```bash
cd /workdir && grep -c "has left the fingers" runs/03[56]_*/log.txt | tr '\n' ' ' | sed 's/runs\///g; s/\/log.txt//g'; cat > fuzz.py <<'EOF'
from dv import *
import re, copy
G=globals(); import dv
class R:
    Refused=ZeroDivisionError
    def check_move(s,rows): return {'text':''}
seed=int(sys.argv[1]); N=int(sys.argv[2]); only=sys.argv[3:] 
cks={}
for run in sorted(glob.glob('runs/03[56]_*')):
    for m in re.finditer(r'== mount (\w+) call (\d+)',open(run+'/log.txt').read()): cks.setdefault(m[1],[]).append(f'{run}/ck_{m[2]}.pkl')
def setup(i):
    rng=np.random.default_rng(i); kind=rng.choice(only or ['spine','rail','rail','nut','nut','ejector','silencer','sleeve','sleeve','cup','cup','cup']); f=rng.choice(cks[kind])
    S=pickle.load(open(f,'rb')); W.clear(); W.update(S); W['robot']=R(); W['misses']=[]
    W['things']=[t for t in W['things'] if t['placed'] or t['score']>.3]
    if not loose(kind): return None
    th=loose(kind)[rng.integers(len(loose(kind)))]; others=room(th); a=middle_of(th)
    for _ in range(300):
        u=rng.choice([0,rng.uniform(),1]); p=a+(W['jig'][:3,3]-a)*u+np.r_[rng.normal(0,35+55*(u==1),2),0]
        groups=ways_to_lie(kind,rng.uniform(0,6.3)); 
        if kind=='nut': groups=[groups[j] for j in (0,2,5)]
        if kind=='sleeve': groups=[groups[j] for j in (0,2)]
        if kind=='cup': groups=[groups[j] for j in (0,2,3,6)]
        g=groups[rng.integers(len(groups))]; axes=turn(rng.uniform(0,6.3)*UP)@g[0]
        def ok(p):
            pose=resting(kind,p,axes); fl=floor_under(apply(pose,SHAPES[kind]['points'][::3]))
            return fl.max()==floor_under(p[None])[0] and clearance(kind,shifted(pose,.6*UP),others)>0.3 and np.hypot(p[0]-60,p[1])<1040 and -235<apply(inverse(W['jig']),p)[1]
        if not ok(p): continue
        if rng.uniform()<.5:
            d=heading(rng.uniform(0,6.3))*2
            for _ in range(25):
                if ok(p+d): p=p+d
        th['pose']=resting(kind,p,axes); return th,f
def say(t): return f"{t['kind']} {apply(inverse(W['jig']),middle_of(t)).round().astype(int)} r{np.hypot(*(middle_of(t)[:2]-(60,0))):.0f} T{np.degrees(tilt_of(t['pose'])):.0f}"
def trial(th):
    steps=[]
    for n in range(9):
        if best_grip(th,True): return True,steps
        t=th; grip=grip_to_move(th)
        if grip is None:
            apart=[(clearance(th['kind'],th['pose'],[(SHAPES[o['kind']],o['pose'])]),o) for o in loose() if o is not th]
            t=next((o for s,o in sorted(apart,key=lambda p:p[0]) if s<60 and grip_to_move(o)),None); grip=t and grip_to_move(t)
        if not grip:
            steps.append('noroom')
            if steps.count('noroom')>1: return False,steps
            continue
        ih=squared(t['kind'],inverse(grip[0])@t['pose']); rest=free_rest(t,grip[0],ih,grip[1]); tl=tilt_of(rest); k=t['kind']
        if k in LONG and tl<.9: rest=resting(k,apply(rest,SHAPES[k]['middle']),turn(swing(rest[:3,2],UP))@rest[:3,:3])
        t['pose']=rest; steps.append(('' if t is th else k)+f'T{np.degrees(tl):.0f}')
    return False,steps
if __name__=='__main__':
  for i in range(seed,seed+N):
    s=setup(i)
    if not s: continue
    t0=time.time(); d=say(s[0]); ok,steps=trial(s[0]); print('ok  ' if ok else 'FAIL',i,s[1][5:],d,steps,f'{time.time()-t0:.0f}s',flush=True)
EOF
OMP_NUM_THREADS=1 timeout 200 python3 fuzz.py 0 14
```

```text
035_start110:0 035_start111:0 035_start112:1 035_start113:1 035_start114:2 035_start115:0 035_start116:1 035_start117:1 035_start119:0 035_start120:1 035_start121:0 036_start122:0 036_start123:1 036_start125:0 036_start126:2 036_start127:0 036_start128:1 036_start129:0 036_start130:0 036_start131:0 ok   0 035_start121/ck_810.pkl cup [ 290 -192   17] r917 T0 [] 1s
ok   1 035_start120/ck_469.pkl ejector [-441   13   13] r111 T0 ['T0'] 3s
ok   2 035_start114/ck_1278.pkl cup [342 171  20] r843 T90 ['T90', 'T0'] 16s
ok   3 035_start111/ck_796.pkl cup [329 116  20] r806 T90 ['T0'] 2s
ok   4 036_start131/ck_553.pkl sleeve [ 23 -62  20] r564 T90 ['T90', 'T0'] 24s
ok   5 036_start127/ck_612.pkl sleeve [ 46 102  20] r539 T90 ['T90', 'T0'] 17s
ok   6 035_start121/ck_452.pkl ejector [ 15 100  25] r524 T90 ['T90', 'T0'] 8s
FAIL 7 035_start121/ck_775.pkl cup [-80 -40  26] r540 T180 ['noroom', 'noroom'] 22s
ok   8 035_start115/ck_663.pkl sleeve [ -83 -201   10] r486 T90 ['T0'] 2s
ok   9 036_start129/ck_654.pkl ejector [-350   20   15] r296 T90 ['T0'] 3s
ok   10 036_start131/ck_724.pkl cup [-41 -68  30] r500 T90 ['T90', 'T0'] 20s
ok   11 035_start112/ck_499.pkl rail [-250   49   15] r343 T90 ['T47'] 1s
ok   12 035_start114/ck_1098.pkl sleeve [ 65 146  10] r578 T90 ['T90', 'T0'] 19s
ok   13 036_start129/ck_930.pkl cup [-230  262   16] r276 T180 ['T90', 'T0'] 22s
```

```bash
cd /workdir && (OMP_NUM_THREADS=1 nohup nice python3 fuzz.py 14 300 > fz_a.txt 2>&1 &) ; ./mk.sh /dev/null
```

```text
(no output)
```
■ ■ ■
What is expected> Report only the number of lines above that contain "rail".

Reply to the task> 2